Think health IT vendors should be subject to the full market discipline of civil courts, as doctors and (still) drug companies are? Or would that destroy the industry?
Written by Dana Blankenhorn, Inactive

One important point about the 2008 Riegel vs. Medtronic decision is that it gave tech companies immunity from most state lawsuits, if their software is placed into a device.

But what if it isn't? Turns out it has immunity anyway.

TheJournal of the American Medical Association, which has its own problems with criticism, has now published an editorial decrying the immunity, which is based on a doctrine called "learned intermediaries."

Present law assumes that faults lie with the user, writes Ross Koppel (right), a sociologist at the University of Pennsylvania.

"Health IT vendors claim that, because they cannot practice medicine, clinicians should be accountable for identifying errors resulting from faulty software or hardware," he said in a press release.

"But errors or lack of clarity in HIT software can create serious, even deadly, risks to patients that clinicians cannot foresee."

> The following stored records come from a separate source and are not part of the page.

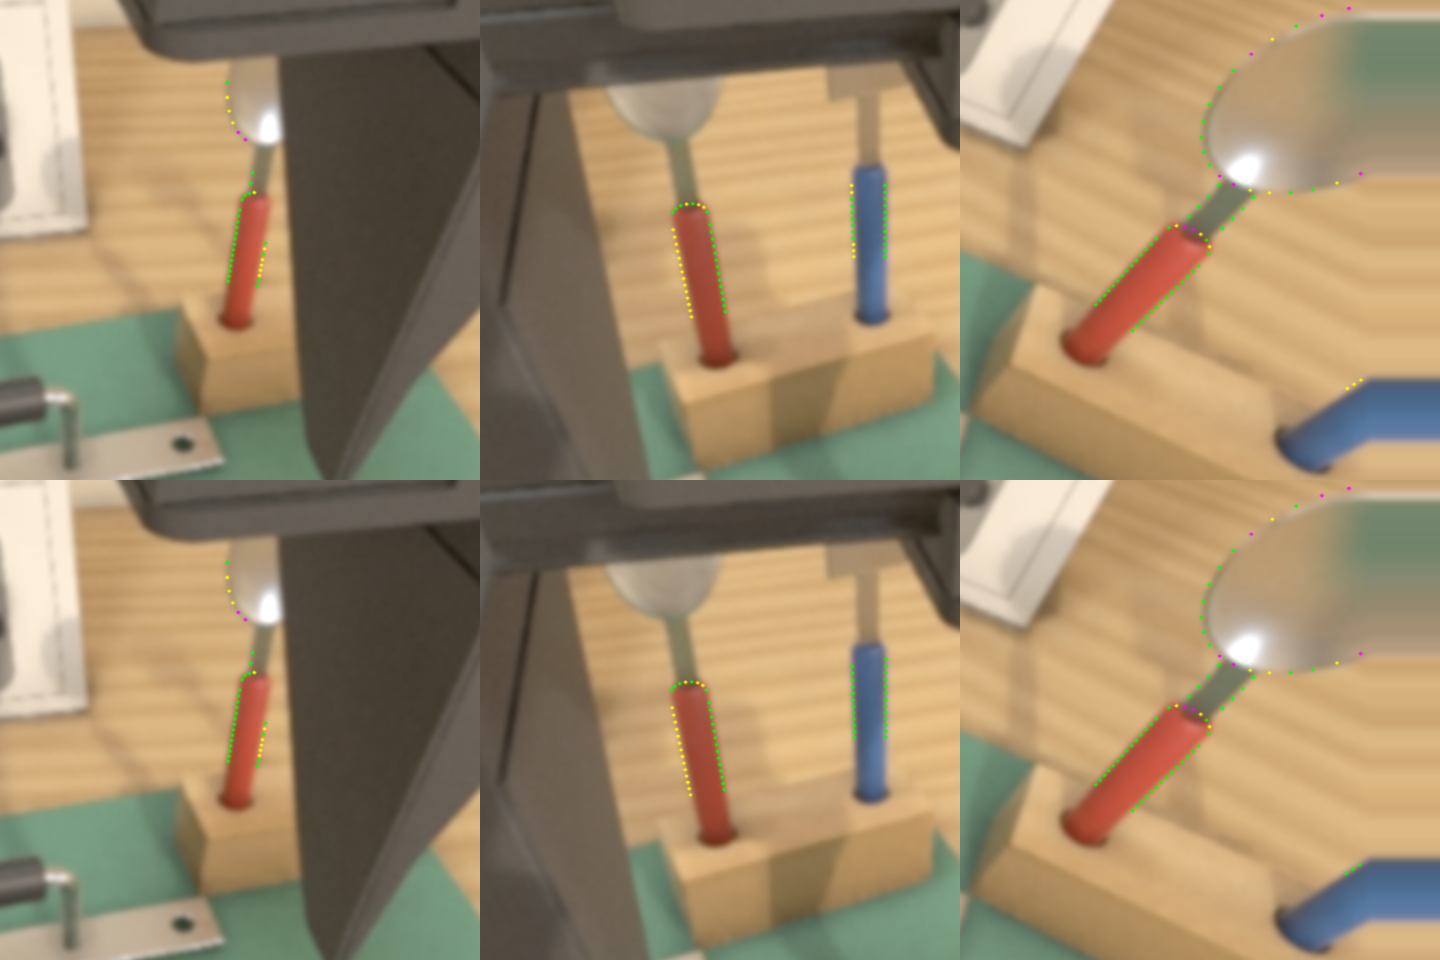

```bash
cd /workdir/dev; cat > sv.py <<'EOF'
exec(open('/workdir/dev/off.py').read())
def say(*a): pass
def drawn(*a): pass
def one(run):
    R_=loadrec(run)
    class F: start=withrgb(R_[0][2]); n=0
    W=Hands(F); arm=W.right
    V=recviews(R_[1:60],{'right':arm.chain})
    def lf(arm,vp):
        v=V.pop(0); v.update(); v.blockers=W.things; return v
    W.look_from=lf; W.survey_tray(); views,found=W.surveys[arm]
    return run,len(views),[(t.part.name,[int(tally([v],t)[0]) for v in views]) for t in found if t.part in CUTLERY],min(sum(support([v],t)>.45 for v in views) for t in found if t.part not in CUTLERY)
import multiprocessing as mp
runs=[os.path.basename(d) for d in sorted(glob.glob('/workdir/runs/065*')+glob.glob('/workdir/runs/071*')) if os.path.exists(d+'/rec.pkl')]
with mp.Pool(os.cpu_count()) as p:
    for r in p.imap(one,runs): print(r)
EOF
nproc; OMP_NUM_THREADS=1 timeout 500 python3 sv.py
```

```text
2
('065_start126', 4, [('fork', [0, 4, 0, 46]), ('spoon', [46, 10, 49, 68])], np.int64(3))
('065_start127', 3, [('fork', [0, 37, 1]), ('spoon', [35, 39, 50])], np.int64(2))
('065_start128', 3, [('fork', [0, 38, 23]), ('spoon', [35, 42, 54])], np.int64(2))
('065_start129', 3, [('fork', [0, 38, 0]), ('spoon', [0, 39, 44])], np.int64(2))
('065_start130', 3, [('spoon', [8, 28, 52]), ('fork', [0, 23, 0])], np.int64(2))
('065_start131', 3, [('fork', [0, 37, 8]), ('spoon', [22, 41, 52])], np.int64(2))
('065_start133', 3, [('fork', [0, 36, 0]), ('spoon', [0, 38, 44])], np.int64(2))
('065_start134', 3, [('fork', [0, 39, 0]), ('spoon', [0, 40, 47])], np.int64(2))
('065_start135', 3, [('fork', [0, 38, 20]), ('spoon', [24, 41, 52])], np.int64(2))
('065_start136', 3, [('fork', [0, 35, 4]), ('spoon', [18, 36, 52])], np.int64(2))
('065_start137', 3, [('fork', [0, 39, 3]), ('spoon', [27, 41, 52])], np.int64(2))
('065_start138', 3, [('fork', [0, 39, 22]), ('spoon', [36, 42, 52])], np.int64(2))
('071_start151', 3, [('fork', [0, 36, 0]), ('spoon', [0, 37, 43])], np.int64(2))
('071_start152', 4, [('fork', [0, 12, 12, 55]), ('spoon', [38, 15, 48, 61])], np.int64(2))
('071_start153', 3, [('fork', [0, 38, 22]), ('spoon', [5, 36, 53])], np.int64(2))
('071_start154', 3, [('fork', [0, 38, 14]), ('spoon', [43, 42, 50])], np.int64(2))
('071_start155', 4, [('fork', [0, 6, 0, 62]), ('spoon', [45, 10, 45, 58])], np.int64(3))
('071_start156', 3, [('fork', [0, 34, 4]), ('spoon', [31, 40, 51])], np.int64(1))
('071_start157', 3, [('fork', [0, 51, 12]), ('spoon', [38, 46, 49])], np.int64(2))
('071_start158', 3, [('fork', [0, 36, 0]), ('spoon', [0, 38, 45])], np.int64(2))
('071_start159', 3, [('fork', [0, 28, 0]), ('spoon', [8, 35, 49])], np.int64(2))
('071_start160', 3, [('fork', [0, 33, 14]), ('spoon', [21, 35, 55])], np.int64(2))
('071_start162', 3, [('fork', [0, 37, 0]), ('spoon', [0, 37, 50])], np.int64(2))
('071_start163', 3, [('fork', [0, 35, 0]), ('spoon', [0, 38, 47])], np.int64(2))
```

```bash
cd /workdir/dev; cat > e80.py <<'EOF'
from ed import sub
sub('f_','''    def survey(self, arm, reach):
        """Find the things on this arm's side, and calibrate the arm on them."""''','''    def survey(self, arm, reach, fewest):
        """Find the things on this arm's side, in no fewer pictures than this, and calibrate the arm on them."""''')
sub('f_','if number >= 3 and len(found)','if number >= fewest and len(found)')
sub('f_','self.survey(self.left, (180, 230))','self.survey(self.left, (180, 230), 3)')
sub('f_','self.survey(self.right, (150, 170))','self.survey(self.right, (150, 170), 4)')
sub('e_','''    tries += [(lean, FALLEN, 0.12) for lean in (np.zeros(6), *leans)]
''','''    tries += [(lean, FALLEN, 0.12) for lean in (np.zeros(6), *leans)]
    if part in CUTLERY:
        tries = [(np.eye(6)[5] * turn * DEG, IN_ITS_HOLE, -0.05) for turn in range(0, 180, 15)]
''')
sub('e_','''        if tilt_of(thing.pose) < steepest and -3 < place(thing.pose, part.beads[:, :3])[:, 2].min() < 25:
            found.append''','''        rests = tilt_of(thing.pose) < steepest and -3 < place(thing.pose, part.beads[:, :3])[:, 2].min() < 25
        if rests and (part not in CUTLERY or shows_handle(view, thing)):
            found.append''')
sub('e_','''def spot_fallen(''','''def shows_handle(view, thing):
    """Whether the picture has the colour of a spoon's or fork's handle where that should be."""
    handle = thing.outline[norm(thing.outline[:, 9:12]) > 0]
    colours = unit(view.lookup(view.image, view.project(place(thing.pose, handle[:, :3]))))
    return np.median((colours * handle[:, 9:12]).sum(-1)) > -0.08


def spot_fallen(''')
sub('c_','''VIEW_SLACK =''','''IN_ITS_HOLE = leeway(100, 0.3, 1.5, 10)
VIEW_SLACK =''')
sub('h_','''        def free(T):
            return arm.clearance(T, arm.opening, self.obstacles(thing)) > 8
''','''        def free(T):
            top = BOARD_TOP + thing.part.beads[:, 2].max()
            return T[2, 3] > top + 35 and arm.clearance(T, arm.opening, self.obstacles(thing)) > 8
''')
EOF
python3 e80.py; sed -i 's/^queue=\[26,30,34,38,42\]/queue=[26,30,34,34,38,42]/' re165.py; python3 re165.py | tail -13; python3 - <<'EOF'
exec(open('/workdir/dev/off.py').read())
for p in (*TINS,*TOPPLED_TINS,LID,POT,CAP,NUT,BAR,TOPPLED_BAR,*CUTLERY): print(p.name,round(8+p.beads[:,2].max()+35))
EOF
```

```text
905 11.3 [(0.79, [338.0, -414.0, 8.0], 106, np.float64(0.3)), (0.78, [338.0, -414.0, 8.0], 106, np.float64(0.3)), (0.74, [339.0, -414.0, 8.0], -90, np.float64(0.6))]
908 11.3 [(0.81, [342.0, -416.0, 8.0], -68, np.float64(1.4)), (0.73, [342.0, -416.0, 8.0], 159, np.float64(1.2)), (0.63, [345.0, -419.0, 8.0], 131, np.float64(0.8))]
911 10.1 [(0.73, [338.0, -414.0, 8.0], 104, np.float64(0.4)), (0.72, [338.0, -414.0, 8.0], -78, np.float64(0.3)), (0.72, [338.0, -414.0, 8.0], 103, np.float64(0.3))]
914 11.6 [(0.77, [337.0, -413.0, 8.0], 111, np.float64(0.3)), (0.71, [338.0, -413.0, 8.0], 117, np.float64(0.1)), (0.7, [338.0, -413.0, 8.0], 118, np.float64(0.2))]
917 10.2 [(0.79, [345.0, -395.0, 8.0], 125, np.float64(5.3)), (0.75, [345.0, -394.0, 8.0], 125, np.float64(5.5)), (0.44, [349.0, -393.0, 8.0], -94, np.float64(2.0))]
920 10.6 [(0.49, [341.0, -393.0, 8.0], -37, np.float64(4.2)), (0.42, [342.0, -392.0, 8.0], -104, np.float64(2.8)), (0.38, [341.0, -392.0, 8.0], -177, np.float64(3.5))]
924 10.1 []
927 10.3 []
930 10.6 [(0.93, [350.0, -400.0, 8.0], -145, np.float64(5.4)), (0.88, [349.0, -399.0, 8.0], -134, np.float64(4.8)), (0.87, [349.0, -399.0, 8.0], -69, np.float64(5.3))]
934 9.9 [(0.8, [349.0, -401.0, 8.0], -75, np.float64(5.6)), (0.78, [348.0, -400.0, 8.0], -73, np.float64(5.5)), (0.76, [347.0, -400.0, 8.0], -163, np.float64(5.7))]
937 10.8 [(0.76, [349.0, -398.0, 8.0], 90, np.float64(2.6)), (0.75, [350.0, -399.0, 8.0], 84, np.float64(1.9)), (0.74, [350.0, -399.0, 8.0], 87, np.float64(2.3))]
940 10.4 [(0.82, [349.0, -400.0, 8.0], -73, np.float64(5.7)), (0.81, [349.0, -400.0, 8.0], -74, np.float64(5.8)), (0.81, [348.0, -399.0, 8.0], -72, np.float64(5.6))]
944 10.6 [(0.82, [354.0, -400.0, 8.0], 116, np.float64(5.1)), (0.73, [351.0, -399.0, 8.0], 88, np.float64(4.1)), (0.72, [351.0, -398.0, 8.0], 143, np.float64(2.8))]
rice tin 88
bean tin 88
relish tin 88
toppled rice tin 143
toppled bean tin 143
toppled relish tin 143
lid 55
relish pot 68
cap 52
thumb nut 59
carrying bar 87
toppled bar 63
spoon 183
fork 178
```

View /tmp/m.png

In his article, Koppel and David Kreda, a Philadelphia software designer, offer examples of software bugs causing mistakes in drug administration, and failures to carry over warnings about drug allergies to the clinicians using them.

All this hit like a thunderclap for Scot Silverstein of Drexel, the health IT skeptic profiled here last month, who blogs at Healthcare Renewal under the nom de blog MedinformaticsMD.

 Along with your patients you are nonconsented beta testers and experimental subjects of the health IT industry, and potential victims of the computer industry's arrogance and dysfunction.

Silverstein believes that legal threats are necessary to end the "mission hostile user experience" he finds so often.

So how about it? Think health IT vendors should be subject to the full market discipline of civil courts, as doctors and (still) drug companies are? Or would that destroy the industry?